Christianity uses terms like ‘soul’ and ‘free will’ in this context, while neuroscientists prefer talking about consciousness. They have spent untold billions in any currency you care to name on all those Genome Projects and Decades of the Brain, trying to find a material explanation for that extra-material factor – and predictably failed.
If anything, they’ve uncovered new barriers on the way to that destination. It was like a desert mirage: the closer neuropsychologists got to the oasis of knowledge, the farther it moved away.
Tarred as they are with the brush of our materialist, deracinated modernity, those scientists resort to the cardsharp’s trick of saying that yes, unfortunately they can’t yet prove that consciousness has a purely material explanation. But since we all know that’s the case, they’ll find the truth sooner or later.
The only thing they’ve found so far is that sometimes their scanner screens light up, and sometimes they don’t. It’s political bias, not scientific integrity, that prevents them from acknowledging that Dr Johnson, unburdened as he was by oscillographic technology, was right in his a priori statement.
Lord Finkelstein is commendably merciless to those brainless youngsters who didn’t see much difference between Wilson and Hitler.

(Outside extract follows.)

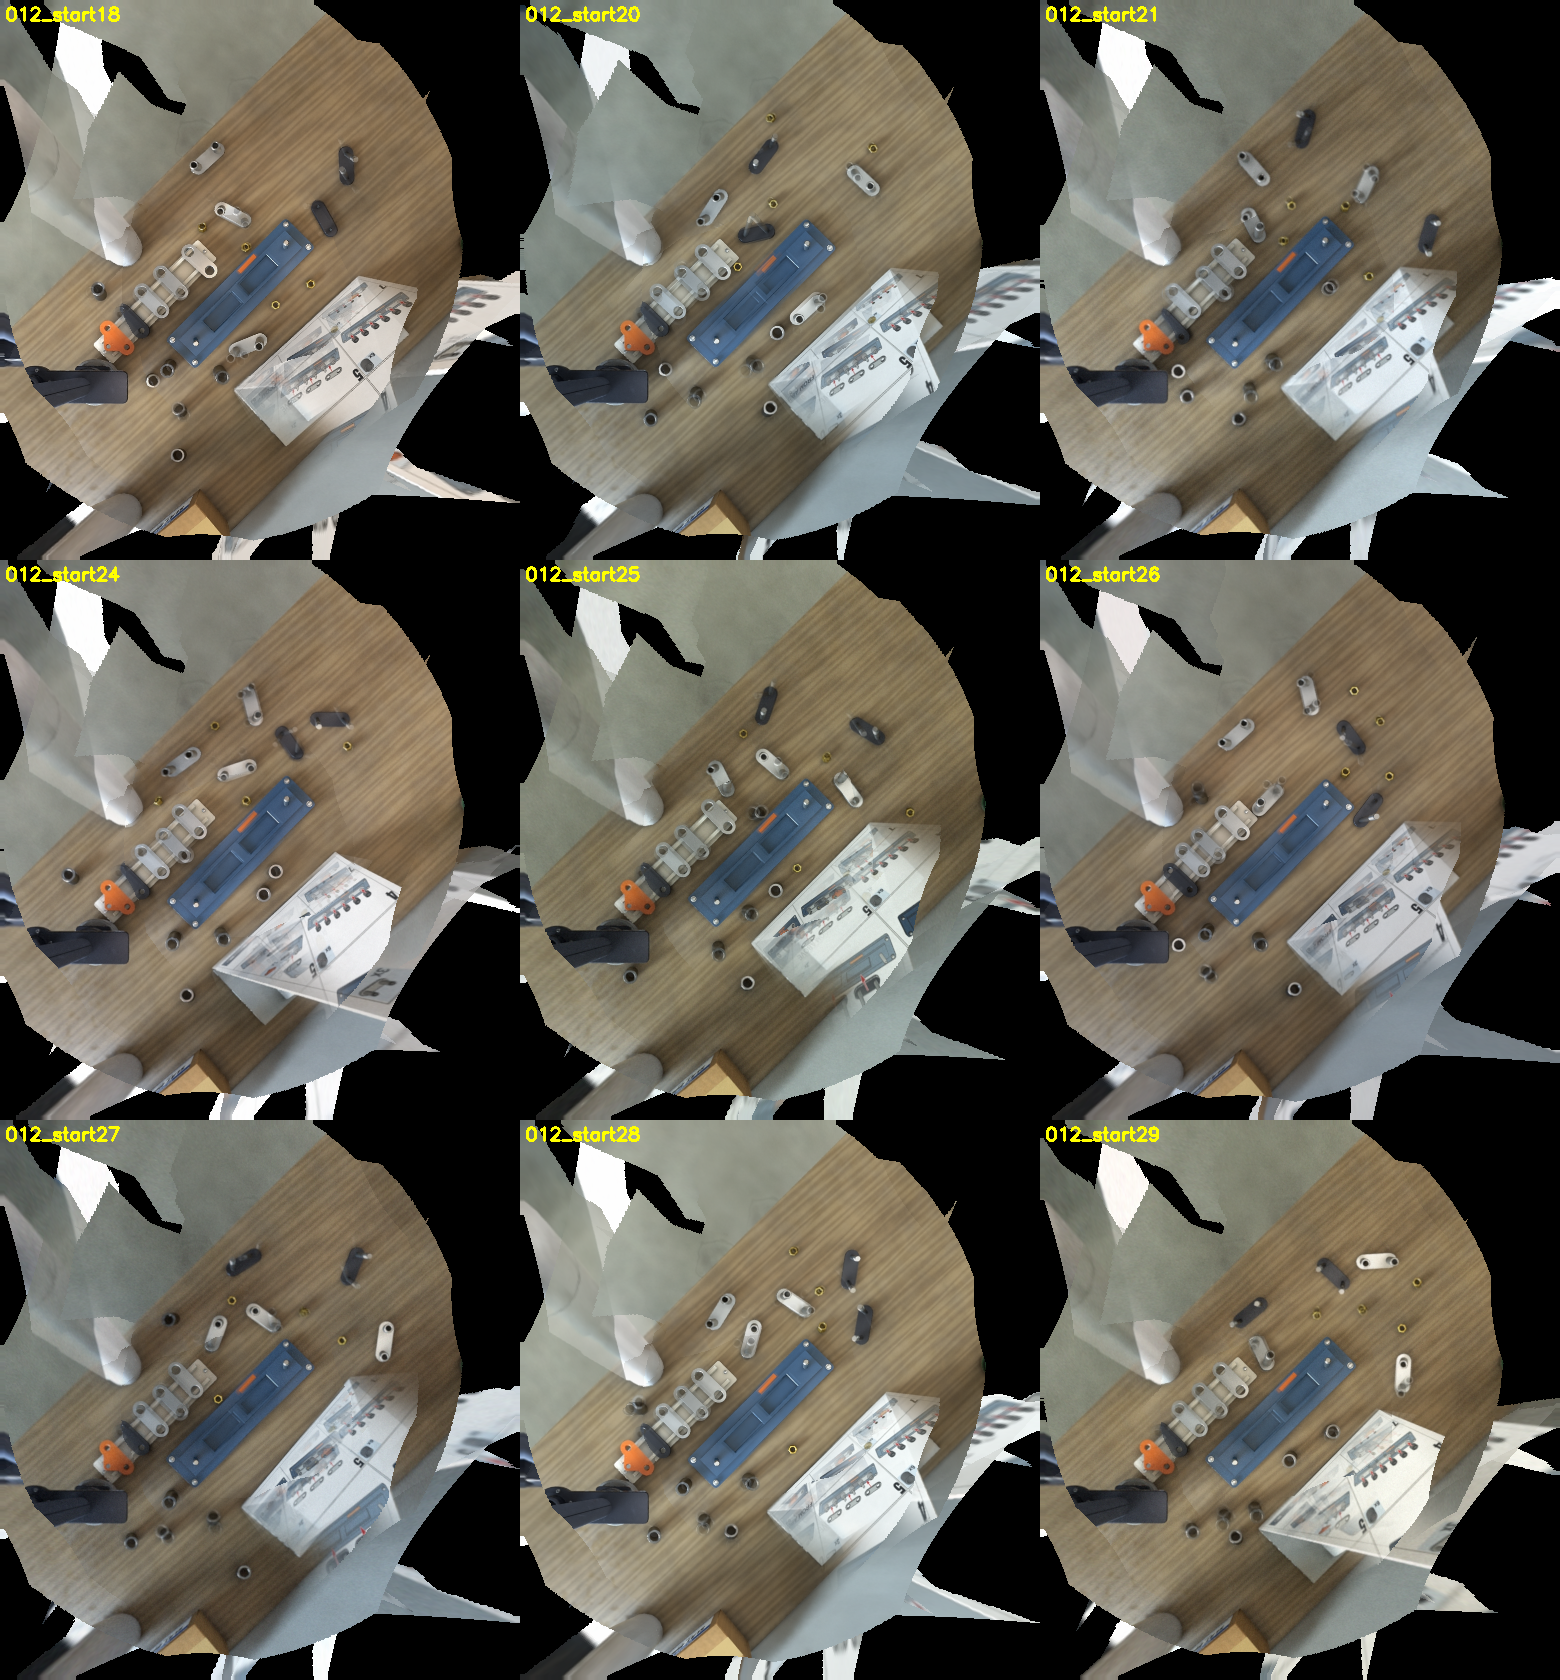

Yet he doesn’t realise that, by accepting the premise of man being just a bigger ant or a cleverer ape, he is one of those ‘progressives’ in every way that matters.
“We must defend good science against bad politics,” he writes. I agree. So do let’s start by defending good common sense against crude, hare-brained, demonstrably defunct materialism. As exemplified by Edward O Wilson, his gonadic detractors – and Lord Finkelstein.